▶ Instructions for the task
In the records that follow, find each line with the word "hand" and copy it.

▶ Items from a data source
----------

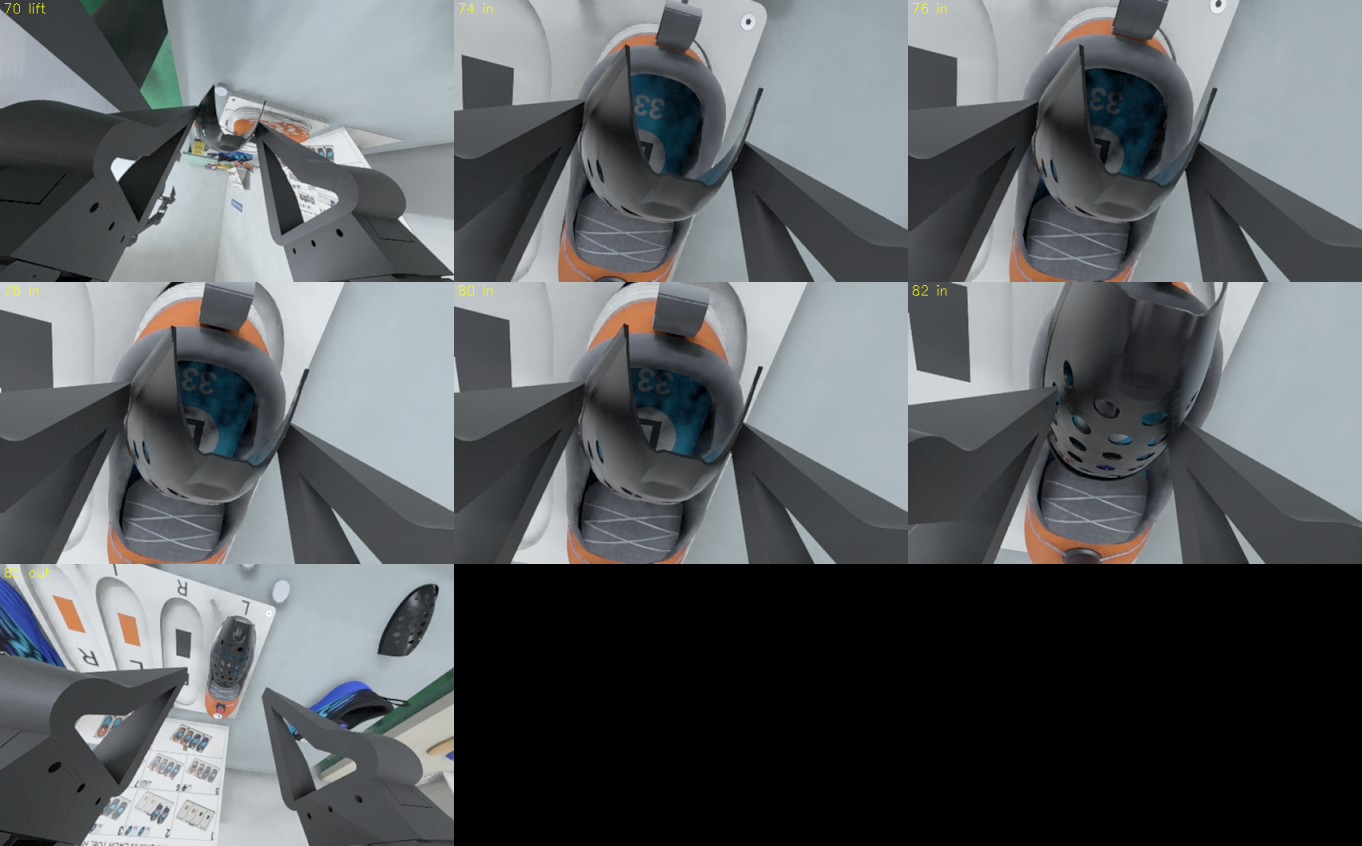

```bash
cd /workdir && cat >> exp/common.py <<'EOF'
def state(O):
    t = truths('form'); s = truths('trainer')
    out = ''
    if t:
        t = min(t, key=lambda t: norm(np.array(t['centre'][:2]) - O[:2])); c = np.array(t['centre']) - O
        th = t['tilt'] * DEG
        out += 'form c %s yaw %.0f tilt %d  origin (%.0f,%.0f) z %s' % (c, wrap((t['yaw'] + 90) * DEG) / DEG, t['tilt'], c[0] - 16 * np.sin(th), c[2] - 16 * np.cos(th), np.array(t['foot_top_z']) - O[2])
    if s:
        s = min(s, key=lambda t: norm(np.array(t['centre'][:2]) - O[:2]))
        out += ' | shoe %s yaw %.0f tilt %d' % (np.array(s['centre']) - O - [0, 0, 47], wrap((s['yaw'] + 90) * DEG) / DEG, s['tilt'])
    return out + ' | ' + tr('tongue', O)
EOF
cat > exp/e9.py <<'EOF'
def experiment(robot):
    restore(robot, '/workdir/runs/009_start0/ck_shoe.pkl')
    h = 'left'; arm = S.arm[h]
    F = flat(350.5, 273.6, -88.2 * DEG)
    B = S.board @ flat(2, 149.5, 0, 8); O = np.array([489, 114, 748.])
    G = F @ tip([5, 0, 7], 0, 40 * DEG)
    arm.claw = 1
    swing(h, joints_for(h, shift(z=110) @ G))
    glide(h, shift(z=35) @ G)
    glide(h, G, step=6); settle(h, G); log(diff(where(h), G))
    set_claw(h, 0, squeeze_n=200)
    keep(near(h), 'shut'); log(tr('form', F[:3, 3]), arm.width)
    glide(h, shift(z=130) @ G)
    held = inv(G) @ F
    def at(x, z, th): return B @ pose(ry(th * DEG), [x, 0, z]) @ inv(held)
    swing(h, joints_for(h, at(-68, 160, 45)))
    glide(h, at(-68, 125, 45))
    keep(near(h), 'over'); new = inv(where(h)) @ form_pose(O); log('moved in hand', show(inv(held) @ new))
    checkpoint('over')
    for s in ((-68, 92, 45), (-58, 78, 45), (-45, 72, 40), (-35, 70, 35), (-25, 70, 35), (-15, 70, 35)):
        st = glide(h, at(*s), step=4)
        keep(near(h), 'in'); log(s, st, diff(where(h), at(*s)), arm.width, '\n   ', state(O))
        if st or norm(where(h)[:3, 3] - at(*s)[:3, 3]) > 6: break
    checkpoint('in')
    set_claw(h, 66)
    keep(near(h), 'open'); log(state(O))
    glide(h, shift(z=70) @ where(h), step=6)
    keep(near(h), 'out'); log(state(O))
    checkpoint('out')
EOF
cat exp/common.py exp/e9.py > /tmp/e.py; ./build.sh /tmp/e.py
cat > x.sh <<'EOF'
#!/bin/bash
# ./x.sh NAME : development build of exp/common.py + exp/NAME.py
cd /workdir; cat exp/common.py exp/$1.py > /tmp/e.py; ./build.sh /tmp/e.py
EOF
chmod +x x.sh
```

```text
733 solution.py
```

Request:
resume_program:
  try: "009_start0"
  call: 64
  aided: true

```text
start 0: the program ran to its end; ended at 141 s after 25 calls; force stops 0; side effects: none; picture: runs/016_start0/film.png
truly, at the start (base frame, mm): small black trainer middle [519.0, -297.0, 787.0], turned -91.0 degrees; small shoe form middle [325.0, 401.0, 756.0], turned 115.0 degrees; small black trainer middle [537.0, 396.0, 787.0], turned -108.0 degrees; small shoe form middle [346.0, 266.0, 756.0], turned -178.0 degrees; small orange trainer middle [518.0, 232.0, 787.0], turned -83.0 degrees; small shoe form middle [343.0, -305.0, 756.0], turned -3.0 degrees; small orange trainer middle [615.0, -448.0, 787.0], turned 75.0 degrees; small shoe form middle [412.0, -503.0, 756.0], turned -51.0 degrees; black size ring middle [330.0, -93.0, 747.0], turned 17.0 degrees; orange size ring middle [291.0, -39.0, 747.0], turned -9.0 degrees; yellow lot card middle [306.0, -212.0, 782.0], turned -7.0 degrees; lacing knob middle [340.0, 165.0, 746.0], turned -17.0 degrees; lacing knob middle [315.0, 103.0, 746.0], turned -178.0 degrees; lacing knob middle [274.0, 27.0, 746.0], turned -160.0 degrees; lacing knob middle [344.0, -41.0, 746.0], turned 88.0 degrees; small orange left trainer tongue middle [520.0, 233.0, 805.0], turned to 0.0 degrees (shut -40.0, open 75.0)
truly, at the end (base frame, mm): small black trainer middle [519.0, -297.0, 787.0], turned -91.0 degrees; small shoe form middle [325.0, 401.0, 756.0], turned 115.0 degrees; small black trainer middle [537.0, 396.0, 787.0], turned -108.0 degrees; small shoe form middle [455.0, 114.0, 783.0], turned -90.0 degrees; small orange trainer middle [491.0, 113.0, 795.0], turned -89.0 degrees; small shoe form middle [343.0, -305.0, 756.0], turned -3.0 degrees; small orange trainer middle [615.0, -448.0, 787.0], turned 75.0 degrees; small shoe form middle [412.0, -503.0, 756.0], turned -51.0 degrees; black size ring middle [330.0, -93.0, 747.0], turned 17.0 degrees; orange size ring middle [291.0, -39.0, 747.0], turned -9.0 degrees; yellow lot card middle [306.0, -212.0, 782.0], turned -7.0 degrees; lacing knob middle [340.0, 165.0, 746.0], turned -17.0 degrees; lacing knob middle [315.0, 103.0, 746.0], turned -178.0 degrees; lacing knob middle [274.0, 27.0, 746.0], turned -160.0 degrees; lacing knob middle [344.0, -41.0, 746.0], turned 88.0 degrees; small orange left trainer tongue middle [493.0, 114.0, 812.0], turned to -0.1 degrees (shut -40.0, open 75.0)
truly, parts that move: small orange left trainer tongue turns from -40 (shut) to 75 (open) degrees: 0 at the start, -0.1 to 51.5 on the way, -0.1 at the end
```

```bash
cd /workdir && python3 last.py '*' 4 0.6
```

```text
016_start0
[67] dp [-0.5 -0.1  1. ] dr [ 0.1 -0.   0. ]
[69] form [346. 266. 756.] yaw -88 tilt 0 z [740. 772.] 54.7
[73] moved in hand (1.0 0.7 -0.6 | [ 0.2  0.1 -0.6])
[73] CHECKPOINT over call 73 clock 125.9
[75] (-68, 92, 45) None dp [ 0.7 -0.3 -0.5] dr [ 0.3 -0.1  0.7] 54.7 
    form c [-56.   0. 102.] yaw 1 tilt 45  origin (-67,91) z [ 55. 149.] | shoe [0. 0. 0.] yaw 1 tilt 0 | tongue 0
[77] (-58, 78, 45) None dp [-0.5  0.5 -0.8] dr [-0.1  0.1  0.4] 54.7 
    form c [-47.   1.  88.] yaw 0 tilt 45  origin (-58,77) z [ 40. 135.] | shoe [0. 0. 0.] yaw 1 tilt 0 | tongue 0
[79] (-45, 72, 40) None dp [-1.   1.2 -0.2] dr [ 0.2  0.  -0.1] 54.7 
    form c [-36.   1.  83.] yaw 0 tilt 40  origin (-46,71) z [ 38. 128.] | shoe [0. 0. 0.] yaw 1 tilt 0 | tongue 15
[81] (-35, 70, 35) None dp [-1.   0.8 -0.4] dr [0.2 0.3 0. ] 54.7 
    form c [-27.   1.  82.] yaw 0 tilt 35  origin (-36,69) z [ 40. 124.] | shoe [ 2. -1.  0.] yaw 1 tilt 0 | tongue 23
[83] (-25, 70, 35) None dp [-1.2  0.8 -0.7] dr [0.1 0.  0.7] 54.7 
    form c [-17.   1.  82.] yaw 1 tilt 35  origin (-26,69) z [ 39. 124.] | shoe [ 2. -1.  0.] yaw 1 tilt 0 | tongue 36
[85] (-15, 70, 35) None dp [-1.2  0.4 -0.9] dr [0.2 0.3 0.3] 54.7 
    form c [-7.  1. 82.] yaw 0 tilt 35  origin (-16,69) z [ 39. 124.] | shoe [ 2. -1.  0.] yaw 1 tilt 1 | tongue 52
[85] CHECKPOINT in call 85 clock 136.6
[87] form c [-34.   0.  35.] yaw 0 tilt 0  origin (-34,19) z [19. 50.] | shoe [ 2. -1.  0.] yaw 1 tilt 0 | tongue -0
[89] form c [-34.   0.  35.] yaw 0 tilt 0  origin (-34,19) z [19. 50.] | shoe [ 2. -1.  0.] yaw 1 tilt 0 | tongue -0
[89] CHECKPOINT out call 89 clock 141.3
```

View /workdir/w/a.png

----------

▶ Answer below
    keep(near(h), 'over'); new = inv(where(h)) @ form_pose(O); log('moved in hand', show(inv(held) @ new))
[73] moved in hand (1.0 0.7 -0.6 | [ 0.2  0.1 -0.6])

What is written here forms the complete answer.